Пора наконец подчеркнуть, что традиция – это не версификационная, не определенного типа метафорическая, не (перспективно оцениваемая даже: по месту, занимаемому в поэзии в целом) тематическая система; не приметы стилей; не индивидуальные свойства или отдельные проявления того или иного таланта (вроде склонности к оголенно-прямому, «открытому» тексту, ораторской или, наоборот, камерно-приглушенной речи, к медитативной или страстно-исповедальной лирике и т. п.), но система духовная. На свой лад, она и впрямь куда родственней философии, чем учебнику поэтики или стилистики.

Я сказала бы, что традиция – это воплощенная в творчестве философия искусства поэзии (разумеется, не совпадающая с собственно философией).

Формы, средства, методы практического воплощения этой, многообразно разрабатываемой, художественной философии охватываются понятием новизны в искусстве.

Реальная традиция немыслима вне постоянно возникающей новизны (каждого произведения, каждого художника), неотделима от нее, подобно тому как жизнь неотделима от движения. Произведение, не отличающееся новизной, должно характеризовать не как «традиционное», а как нехудожественное.

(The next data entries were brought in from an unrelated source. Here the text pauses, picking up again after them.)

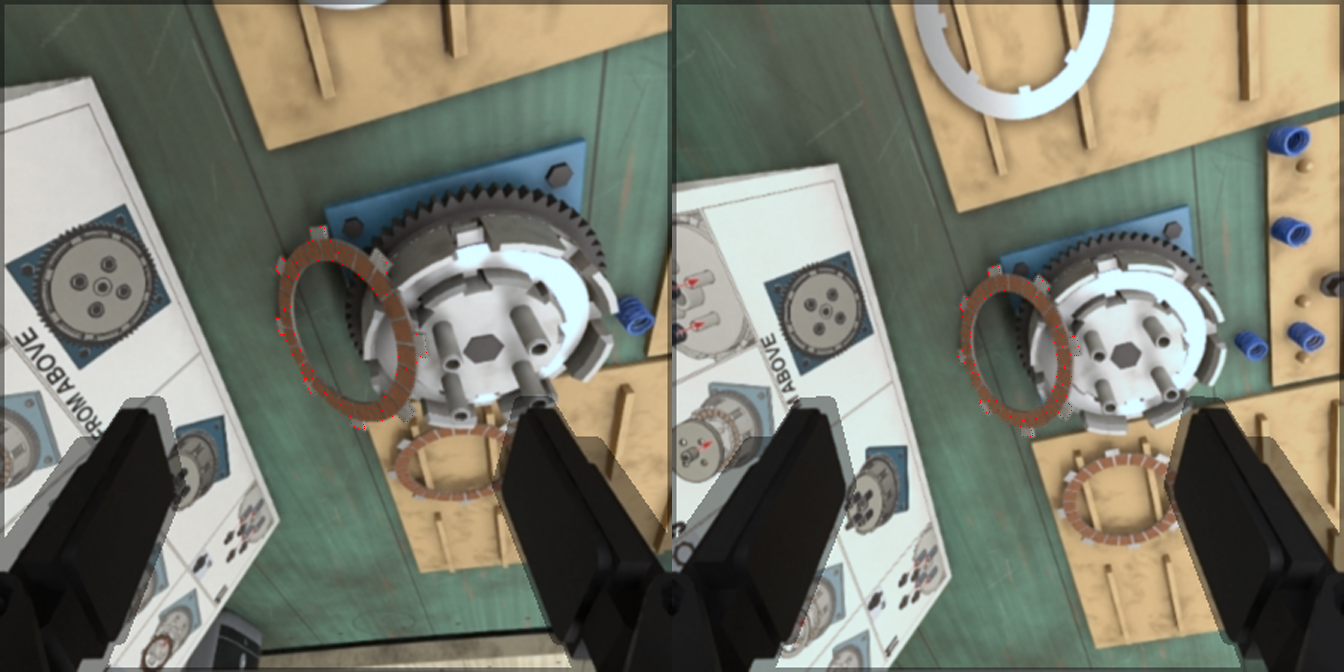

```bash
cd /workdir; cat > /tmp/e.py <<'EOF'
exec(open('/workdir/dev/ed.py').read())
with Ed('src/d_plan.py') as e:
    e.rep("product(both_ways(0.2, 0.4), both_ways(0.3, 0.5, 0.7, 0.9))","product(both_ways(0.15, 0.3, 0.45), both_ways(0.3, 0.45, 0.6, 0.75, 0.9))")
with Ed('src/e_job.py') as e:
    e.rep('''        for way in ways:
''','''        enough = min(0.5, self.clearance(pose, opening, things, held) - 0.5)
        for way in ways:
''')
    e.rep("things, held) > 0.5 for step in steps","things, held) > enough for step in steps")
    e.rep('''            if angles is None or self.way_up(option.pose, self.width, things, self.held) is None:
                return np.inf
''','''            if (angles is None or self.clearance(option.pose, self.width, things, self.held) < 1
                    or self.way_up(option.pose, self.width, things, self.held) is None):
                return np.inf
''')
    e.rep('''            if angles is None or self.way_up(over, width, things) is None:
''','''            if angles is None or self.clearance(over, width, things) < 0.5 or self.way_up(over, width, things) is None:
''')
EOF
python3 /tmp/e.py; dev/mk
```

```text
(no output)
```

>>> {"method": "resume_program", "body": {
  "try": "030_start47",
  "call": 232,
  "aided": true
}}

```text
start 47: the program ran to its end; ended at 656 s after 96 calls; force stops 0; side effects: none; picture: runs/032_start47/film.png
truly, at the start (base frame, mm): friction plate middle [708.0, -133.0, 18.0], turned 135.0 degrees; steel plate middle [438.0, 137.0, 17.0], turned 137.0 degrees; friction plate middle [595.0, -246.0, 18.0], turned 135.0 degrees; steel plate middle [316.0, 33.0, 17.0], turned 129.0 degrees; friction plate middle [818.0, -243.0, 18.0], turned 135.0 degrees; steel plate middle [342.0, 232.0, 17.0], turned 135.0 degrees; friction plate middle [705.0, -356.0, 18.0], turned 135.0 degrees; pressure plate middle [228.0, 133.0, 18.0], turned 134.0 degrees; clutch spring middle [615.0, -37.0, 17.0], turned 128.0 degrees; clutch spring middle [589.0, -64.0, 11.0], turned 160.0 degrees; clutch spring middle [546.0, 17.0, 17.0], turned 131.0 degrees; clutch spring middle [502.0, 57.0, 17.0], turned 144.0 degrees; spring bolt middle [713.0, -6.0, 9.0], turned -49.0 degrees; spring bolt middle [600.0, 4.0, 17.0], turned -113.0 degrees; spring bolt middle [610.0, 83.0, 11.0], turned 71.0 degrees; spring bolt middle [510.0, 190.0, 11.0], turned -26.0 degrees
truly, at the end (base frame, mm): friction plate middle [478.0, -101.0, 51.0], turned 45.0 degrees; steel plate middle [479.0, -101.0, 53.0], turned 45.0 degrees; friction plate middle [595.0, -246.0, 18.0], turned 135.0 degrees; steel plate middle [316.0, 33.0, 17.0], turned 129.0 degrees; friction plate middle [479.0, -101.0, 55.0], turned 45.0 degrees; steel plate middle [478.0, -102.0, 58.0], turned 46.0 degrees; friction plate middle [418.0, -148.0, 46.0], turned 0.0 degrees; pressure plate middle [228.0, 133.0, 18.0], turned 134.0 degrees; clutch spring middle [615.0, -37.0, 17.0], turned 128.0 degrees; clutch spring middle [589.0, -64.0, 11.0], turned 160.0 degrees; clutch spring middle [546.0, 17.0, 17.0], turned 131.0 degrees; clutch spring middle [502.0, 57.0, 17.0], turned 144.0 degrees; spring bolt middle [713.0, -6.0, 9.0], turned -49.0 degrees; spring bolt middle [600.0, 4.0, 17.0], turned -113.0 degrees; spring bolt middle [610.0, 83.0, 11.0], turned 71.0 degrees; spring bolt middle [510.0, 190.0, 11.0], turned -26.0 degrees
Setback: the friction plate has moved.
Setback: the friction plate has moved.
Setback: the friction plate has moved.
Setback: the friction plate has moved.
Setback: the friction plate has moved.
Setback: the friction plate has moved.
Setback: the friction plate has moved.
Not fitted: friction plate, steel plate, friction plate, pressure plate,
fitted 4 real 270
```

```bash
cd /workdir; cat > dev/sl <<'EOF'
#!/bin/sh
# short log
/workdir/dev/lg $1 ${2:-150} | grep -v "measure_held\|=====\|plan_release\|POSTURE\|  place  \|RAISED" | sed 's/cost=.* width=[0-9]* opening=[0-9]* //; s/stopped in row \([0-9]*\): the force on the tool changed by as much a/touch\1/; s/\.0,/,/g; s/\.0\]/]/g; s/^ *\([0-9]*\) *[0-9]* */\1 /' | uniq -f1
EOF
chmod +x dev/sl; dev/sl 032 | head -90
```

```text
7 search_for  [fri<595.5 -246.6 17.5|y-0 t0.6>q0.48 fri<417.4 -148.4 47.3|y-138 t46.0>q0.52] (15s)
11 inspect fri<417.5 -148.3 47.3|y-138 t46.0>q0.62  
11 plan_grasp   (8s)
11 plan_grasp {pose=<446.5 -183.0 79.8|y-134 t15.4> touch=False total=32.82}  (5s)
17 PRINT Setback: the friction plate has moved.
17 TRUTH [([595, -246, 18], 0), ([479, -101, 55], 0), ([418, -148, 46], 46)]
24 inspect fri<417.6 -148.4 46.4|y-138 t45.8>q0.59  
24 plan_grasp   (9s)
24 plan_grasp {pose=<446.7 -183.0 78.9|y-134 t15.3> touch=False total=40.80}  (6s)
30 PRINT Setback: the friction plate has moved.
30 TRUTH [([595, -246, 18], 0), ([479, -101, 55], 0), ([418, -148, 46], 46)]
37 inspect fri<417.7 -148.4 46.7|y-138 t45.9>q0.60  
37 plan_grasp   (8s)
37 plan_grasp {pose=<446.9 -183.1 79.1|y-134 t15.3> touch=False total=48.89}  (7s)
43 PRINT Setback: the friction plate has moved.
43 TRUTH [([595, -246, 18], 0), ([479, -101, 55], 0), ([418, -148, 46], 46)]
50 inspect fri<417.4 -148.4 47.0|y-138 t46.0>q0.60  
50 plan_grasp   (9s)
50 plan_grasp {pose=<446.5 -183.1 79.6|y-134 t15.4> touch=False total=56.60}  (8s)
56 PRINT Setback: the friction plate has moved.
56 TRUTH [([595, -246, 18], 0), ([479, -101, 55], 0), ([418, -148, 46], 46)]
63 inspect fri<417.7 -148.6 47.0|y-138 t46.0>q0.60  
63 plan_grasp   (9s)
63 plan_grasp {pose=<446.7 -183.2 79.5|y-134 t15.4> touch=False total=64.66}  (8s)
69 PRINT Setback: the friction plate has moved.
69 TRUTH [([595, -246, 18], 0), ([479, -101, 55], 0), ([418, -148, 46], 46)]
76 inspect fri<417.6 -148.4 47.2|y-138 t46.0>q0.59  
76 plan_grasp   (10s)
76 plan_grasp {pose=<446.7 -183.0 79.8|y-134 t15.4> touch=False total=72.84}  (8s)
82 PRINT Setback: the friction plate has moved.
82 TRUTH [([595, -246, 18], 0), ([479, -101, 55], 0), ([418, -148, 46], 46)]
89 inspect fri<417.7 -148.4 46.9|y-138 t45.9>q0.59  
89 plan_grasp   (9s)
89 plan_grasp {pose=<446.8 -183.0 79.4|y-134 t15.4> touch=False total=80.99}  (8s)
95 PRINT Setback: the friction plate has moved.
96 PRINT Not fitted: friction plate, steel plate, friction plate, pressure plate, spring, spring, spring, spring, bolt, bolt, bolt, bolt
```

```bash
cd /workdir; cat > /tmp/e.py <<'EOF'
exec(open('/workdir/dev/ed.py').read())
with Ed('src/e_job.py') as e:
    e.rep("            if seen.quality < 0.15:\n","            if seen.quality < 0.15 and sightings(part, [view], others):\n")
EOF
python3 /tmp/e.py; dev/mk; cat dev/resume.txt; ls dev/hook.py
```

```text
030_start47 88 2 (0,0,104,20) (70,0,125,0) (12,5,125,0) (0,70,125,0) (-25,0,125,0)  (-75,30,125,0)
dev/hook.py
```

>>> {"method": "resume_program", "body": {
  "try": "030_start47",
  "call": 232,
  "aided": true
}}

Однако это вовсе не означает, что всякое произведение, обладающее новизною (языка, стиха, решения темы), непременно является художественным или непременно может быть расценено как согласное с традицией, ее воплощающее. Так, вне традиции русской поэзии оказываются все те произведения, что расходятся с духом и заветами пушкинского творчества (ибо нашу, отечественную, традицию мы вправе именовать именно пушкинской), что противоречат этому духу, этим заветам, – какою бы «ярко-образной» стихотворною речью они ни блистали. По всему, изложенному выше, такие произведения не могут быть расценены всерьез и как талантливые. Ибо традиция подразумевает, как говорилось уже, и высоту явления таланта, который есть прежде всего чудо духовное – возвышенное и благородное чудо человеческого духа.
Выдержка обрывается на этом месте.